Breezy dismissal | Science & nature | The Australian: "Environment Minister Ian Campbell is indebted to an endangered parrot, writes Ewin Hannan


April 08, 2006
TWO days into the 2004 federal election campaign, Ian Campbell was on the telephone with a message for voters in the marginal Victorian seat of McMillan. The federal Environment Minister told me he had 'undoubted powers' to veto the Bald Hills electricity-generation wind farm proposed for the electorate, saying it was an outrage that Steve Bracks's state Labor Government had overridden the concerns of local residents to approve the project.
Campbell's intervention was a gift for Liberal candidate Russell Broadbent, who accused local federal Labor MP Christian Zahra of not standing up to his state ALP colleagues.
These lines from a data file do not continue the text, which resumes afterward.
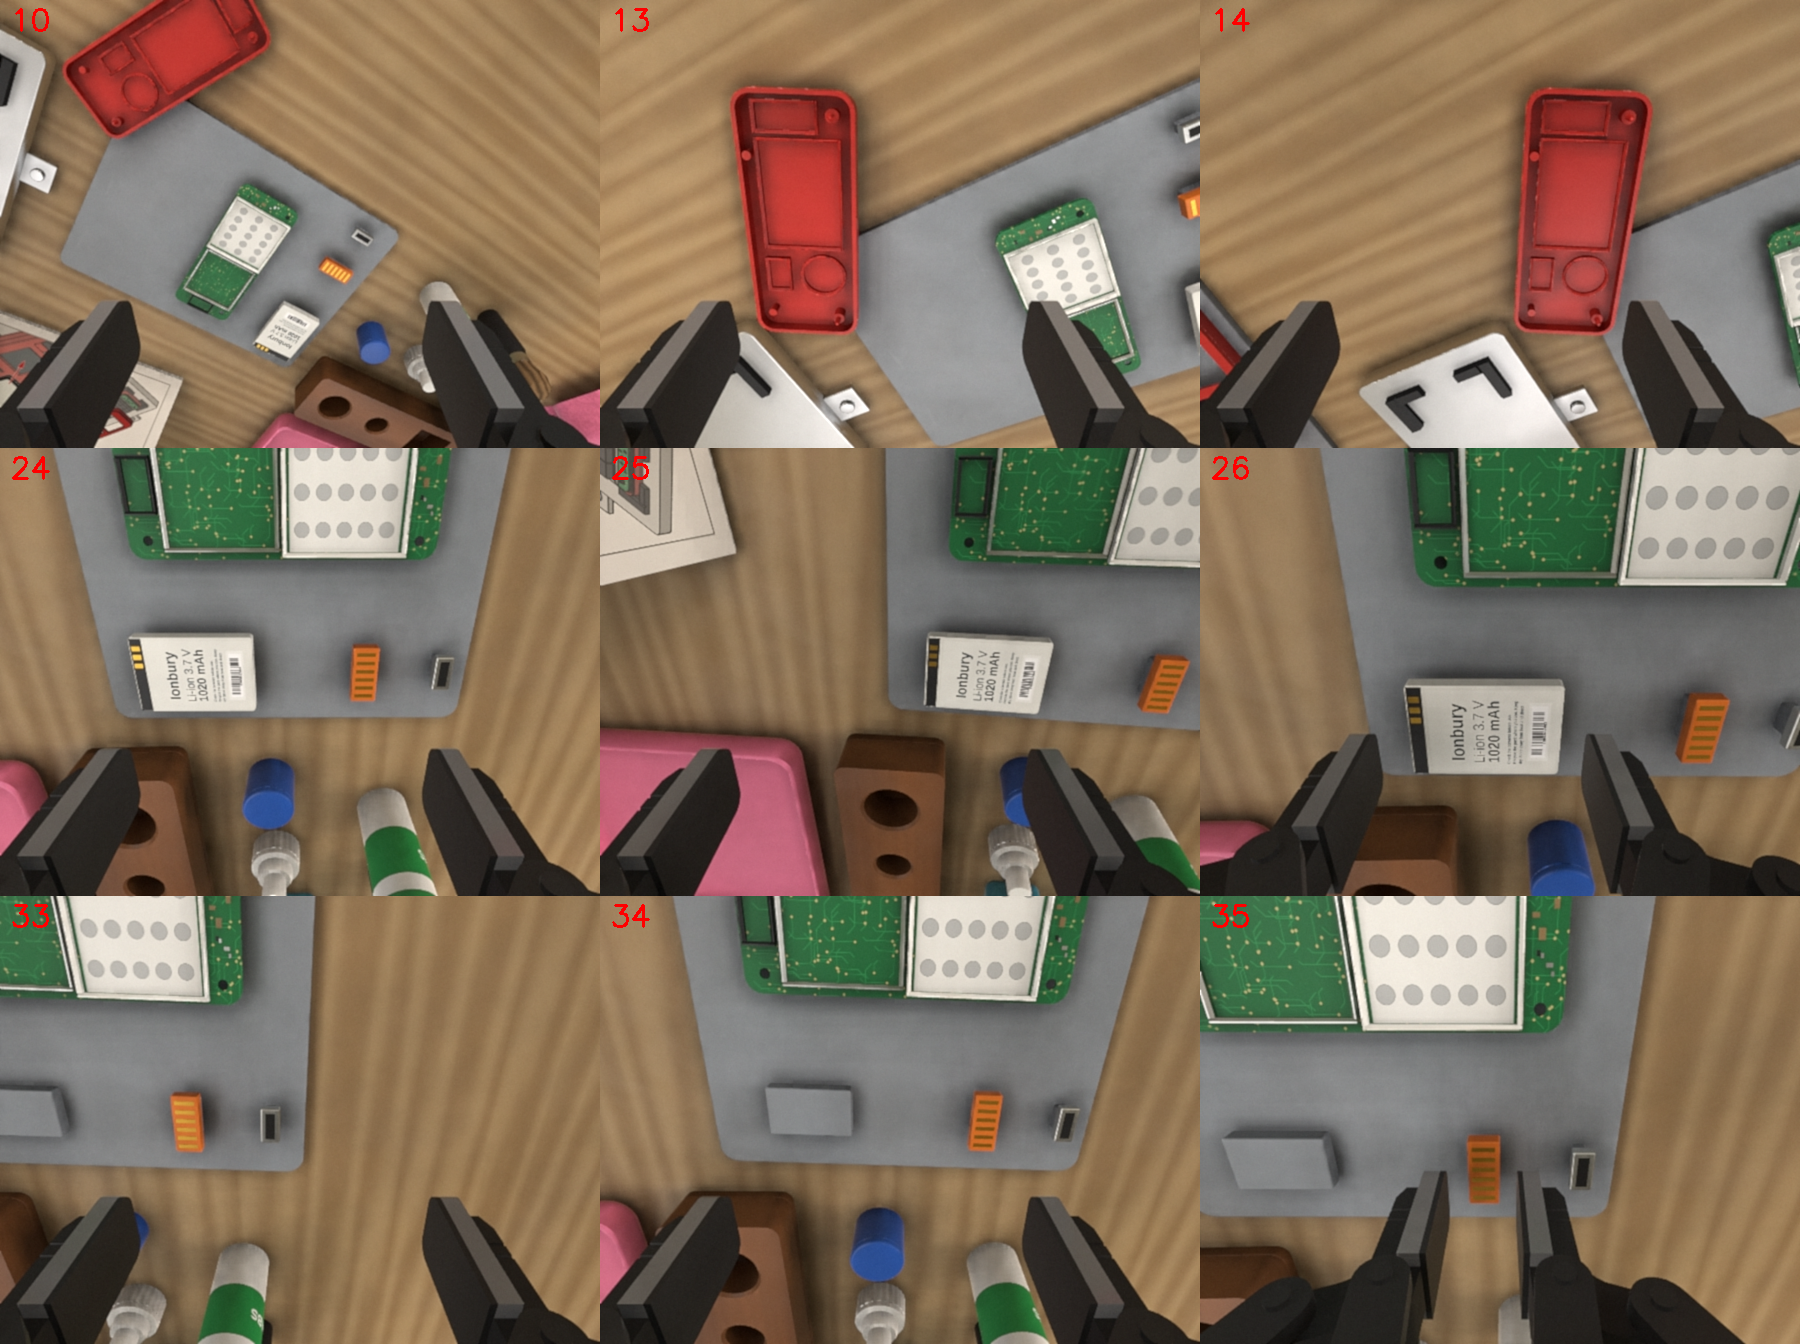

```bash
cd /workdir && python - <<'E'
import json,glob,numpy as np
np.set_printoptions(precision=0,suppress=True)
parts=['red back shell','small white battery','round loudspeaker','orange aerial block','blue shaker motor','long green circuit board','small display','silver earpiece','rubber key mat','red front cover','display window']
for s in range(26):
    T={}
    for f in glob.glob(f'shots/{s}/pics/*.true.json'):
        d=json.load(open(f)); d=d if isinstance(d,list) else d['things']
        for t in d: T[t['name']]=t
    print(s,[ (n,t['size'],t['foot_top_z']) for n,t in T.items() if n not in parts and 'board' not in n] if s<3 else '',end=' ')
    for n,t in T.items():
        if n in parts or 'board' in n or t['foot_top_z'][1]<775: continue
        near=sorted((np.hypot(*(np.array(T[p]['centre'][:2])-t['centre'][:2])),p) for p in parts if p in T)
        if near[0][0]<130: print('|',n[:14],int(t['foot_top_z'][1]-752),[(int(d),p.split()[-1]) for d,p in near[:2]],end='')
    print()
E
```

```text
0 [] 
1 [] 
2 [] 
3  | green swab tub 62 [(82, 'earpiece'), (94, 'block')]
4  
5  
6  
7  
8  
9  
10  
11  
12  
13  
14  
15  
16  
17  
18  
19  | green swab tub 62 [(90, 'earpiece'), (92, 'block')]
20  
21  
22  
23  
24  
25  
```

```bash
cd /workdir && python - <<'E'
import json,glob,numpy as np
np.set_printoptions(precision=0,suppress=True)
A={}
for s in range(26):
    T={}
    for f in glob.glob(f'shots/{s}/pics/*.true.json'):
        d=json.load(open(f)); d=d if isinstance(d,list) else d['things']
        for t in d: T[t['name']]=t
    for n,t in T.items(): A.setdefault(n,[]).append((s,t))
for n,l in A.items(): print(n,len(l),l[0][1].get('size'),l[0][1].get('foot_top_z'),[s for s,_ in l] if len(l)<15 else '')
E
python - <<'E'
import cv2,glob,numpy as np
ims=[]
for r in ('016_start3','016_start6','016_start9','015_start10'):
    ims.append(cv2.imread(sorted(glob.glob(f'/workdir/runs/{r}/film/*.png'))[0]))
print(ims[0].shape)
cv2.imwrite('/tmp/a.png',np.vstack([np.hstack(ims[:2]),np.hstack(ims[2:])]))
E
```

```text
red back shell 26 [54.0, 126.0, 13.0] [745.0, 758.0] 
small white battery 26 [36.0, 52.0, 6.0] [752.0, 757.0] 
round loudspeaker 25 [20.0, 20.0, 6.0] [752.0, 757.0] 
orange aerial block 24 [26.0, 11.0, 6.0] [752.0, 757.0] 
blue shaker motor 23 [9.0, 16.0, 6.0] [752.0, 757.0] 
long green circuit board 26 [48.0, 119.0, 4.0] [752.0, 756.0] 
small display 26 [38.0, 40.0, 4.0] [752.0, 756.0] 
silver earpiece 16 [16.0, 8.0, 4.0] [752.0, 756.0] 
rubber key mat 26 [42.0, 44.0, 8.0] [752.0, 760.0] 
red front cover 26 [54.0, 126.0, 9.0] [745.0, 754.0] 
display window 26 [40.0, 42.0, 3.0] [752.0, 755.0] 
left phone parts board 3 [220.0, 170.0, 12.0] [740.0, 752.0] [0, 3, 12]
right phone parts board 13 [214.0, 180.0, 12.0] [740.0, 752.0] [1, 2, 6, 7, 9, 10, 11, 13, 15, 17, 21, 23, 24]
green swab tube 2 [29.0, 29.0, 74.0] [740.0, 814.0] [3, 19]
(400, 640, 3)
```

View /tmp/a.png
Three days before the election, Campbell wrote to McMillan residents, telling them, somewhat dramatically, that their vote 'may well decide the future of South Gippsland's magnificent landscape'.
'As the Minister for the Environment, I guarantee that I will exercise my responsibilities to ensure that any development submissions meets every requirement of the Environment Protection and Biodiversity Conservation Act,' he wrote. 'The voters of McMillan may well decide who governs Australia for a long time to come. Should Christian Zahra be re-elected as part of a [Mark] Latham Labor government, you will send a signal ... that you tolerate interference from the Bracks Government in local planning decisions and that you are happy to play host to increasing numbers of wind turbines in your region.'
Three days later, Zahra lost the seat, the only Victorian Labor member to be thrown out at the 2004 election. On the following Tuesday, Campbell delivered, announcing the Bald Hills wind farm had been put on hold.